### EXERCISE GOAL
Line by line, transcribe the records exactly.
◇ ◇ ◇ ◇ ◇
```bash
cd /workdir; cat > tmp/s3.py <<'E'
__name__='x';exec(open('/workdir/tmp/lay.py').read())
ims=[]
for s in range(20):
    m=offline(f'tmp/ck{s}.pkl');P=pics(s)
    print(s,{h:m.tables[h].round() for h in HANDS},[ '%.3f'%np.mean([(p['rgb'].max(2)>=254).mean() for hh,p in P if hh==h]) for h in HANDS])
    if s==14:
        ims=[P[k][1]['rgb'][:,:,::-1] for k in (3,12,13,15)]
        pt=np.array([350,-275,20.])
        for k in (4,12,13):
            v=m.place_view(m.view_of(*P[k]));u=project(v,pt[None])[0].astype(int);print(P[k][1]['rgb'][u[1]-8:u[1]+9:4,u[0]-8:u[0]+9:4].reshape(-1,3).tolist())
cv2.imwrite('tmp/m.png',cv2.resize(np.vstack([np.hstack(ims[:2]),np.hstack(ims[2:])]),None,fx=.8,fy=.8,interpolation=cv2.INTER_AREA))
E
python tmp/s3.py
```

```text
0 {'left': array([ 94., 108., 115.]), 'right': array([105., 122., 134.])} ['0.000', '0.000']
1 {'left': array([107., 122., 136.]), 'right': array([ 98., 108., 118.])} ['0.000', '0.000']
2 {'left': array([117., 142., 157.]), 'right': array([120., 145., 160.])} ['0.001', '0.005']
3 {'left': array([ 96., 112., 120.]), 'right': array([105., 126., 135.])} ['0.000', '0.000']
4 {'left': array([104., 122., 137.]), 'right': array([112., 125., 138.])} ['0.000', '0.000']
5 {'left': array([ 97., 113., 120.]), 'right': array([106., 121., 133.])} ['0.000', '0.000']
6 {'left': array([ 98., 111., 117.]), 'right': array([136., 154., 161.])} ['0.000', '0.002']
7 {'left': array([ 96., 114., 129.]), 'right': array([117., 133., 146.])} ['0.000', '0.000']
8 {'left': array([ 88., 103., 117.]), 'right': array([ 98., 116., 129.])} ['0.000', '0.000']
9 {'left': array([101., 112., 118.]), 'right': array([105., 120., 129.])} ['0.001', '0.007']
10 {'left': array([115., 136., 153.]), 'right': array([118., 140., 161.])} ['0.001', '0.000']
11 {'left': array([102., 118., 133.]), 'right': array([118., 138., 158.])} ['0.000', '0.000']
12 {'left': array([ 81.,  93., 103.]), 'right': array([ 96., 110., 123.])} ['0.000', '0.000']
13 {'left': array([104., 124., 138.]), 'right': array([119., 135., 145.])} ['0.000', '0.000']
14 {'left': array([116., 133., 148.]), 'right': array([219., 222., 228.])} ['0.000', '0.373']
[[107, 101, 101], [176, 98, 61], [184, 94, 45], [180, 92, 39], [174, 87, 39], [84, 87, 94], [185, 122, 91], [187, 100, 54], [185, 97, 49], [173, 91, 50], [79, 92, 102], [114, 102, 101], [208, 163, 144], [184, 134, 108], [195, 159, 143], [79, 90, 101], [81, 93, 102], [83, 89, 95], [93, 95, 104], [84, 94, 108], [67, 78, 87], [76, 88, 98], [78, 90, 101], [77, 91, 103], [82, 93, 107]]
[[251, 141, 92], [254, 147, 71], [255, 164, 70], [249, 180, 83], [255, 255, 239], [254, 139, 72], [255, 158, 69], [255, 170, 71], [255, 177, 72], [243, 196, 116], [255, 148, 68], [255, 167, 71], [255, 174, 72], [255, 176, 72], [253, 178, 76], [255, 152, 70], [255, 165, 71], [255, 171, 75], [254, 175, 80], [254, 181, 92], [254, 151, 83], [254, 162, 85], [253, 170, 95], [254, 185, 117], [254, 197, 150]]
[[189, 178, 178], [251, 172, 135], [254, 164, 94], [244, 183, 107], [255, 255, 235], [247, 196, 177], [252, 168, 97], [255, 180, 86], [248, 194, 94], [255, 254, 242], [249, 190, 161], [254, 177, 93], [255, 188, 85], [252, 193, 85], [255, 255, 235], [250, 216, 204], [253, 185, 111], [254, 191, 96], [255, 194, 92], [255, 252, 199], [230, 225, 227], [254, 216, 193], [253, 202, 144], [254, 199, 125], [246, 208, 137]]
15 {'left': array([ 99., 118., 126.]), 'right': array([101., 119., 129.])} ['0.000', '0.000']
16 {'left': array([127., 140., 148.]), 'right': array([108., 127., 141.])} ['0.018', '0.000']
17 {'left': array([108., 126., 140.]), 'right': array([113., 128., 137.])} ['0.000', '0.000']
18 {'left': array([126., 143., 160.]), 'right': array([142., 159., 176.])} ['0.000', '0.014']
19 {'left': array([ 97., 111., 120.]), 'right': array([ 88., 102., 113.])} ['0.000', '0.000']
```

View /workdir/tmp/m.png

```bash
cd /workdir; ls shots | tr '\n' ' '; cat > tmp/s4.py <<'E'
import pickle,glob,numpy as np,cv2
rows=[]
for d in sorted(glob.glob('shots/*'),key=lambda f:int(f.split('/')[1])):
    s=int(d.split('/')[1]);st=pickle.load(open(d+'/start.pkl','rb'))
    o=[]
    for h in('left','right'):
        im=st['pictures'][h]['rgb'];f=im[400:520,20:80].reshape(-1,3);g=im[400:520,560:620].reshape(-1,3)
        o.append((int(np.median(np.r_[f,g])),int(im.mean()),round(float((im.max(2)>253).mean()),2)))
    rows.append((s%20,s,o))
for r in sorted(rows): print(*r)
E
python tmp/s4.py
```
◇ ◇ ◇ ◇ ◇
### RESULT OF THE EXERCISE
```bash
cd /workdir; cat > tmp/s3.py <<'E'
__name__='x';exec(open('/workdir/tmp/lay.py').read())
ims=[]
for s in range(20):
    m=offline(f'tmp/ck{s}.pkl');P=pics(s)
    print(s,{h:m.tables[h].round() for h in HANDS},[ '%.3f'%np.mean([(p['rgb'].max(2)>=254).mean() for hh,p in P if hh==h]) for h in HANDS])
    if s==14:
        ims=[P[k][1]['rgb'][:,:,::-1] for k in (3,12,13,15)]
        pt=np.array([350,-275,20.])
        for k in (4,12,13):
            v=m.place_view(m.view_of(*P[k]));u=project(v,pt[None])[0].astype(int);print(P[k][1]['rgb'][u[1]-8:u[1]+9:4,u[0]-8:u[0]+9:4].reshape(-1,3).tolist())
cv2.imwrite('tmp/m.png',cv2.resize(np.vstack([np.hstack(ims[:2]),np.hstack(ims[2:])]),None,fx=.8,fy=.8,interpolation=cv2.INTER_AREA))
E
python tmp/s3.py
```

```text
0 {'left': array([ 94., 108., 115.]), 'right': array([105., 122., 134.])} ['0.000', '0.000']
1 {'left': array([107., 122., 136.]), 'right': array([ 98., 108., 118.])} ['0.000', '0.000']
2 {'left': array([117., 142., 157.]), 'right': array([120., 145., 160.])} ['0.001', '0.005']
3 {'left': array([ 96., 112., 120.]), 'right': array([105., 126., 135.])} ['0.000', '0.000']
4 {'left': array([104., 122., 137.]), 'right': array([112., 125., 138.])} ['0.000', '0.000']
5 {'left': array([ 97., 113., 120.]), 'right': array([106., 121., 133.])} ['0.000', '0.000']
6 {'left': array([ 98., 111., 117.]), 'right': array([136., 154., 161.])} ['0.000', '0.002']
7 {'left': array([ 96., 114., 129.]), 'right': array([117., 133., 146.])} ['0.000', '0.000']
8 {'left': array([ 88., 103., 117.]), 'right': array([ 98., 116., 129.])} ['0.000', '0.000']
9 {'left': array([101., 112., 118.]), 'right': array([105., 120., 129.])} ['0.001', '0.007']
10 {'left': array([115., 136., 153.]), 'right': array([118., 140., 161.])} ['0.001', '0.000']
11 {'left': array([102., 118., 133.]), 'right': array([118., 138., 158.])} ['0.000', '0.000']
12 {'left': array([ 81.,  93., 103.]), 'right': array([ 96., 110., 123.])} ['0.000', '0.000']
13 {'left': array([104., 124., 138.]), 'right': array([119., 135., 145.])} ['0.000', '0.000']
14 {'left': array([116., 133., 148.]), 'right': array([219., 222., 228.])} ['0.000', '0.373']
[[107, 101, 101], [176, 98, 61], [184, 94, 45], [180, 92, 39], [174, 87, 39], [84, 87, 94], [185, 122, 91], [187, 100, 54], [185, 97, 49], [173, 91, 50], [79, 92, 102], [114, 102, 101], [208, 163, 144], [184, 134, 108], [195, 159, 143], [79, 90, 101], [81, 93, 102], [83, 89, 95], [93, 95, 104], [84, 94, 108], [67, 78, 87], [76, 88, 98], [78, 90, 101], [77, 91, 103], [82, 93, 107]]
[[251, 141, 92], [254, 147, 71], [255, 164, 70], [249, 180, 83], [255, 255, 239], [254, 139, 72], [255, 158, 69], [255, 170, 71], [255, 177, 72], [243, 196, 116], [255, 148, 68], [255, 167, 71], [255, 174, 72], [255, 176, 72], [253, 178, 76], [255, 152, 70], [255, 165, 71], [255, 171, 75], [254, 175, 80], [254, 181, 92], [254, 151, 83], [254, 162, 85], [253, 170, 95], [254, 185, 117], [254, 197, 150]]
[[189, 178, 178], [251, 172, 135], [254, 164, 94], [244, 183, 107], [255, 255, 235], [247, 196, 177], [252, 168, 97], [255, 180, 86], [248, 194, 94], [255, 254, 242], [249, 190, 161], [254, 177, 93], [255, 188, 85], [252, 193, 85], [255, 255, 235], [250, 216, 204], [253, 185, 111], [254, 191, 96], [255, 194, 92], [255, 252, 199], [230, 225, 227], [254, 216, 193], [253, 202, 144], [254, 199, 125], [246, 208, 137]]
15 {'left': array([ 99., 118., 126.]), 'right': array([101., 119., 129.])} ['0.000', '0.000']
16 {'left': array([127., 140., 148.]), 'right': array([108., 127., 141.])} ['0.018', '0.000']
17 {'left': array([108., 126., 140.]), 'right': array([113., 128., 137.])} ['0.000', '0.000']
18 {'left': array([126., 143., 160.]), 'right': array([142., 159., 176.])} ['0.000', '0.014']
19 {'left': array([ 97., 111., 120.]), 'right': array([ 88., 102., 113.])} ['0.000', '0.000']
```

View /workdir/tmp/m.png

```bash
cd /workdir; ls shots | tr '\n' ' '; cat > tmp/s4.py <<'E'
import pickle,glob,numpy as np,cv2
rows=[]
for d in sorted(glob.glob('shots/*'),key=lambda f:int(f.split('/')[1])):
    s=int(d.split('/')[1]);st=pickle.load(open(d+'/start.pkl','rb'))
    o=[]
    for h in('left','right'):
        im=st['pictures'][h]['rgb'];f=im[400:520,20:80].reshape(-1,3);g=im[400:520,560:620].reshape(-1,3)
        o.append((int(np.median(np.r_[f,g])),int(im.mean()),round(float((im.max(2)>253).mean()),2)))
    rows.append((s%20,s,o))
for r in sorted(rows): print(*r)
E
python tmp/s4.py
```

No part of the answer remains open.